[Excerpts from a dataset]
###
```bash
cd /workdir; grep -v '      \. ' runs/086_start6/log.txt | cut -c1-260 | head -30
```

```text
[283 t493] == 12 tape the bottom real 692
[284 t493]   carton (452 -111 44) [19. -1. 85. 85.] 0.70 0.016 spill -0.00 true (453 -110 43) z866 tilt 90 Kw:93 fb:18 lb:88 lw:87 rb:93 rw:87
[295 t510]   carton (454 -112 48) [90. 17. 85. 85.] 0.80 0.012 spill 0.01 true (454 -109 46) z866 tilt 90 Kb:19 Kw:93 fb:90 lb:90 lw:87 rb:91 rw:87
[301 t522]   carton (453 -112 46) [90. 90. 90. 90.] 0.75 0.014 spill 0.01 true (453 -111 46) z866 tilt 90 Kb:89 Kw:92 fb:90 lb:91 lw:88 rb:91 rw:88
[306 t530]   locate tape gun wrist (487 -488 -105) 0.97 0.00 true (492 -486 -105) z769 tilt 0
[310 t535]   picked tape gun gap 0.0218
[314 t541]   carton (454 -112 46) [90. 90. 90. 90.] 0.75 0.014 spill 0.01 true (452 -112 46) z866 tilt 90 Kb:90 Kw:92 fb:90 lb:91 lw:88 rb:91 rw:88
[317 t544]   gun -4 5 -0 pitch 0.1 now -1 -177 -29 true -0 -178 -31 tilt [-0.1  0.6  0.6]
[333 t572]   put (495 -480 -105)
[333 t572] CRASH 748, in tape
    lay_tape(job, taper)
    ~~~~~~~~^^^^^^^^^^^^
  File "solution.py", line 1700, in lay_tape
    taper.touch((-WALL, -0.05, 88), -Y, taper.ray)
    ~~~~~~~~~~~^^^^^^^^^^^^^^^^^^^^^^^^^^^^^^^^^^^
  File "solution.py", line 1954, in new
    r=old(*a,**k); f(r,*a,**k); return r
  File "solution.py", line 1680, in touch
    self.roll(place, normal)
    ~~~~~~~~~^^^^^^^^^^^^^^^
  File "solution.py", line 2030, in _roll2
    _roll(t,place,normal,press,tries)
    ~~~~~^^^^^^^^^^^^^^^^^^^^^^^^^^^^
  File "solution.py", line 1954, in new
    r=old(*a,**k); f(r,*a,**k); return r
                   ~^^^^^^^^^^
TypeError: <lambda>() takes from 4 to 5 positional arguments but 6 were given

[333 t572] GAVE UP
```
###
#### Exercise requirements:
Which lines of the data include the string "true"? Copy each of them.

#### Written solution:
[284 t493]   carton (452 -111 44) [19. -1. 85. 85.] 0.70 0.016 spill -0.00 true (453 -110 43) z866 tilt 90 Kw:93 fb:18 lb:88 lw:87 rb:93 rw:87
[295 t510]   carton (454 -112 48) [90. 17. 85. 85.] 0.80 0.012 spill 0.01 true (454 -109 46) z866 tilt 90 Kb:19 Kw:93 fb:90 lb:90 lw:87 rb:91 rw:87
[301 t522]   carton (453 -112 46) [90. 90. 90. 90.] 0.75 0.014 spill 0.01 true (453 -111 46) z866 tilt 90 Kb:89 Kw:92 fb:90 lb:91 lw:88 rb:91 rw:88
[306 t530]   locate tape gun wrist (487 -488 -105) 0.97 0.00 true (492 -486 -105) z769 tilt 0
[314 t541]   carton (454 -112 46) [90. 90. 90. 90.] 0.75 0.014 spill 0.01 true (452 -112 46) z866 tilt 90 Kb:90 Kw:92 fb:90 lb:91 lw:88 rb:91 rw:88
[317 t544]   gun -4 5 -0 pitch 0.1 now -1 -177 -29 true -0 -178 -31 tilt [-0.1  0.6  0.6]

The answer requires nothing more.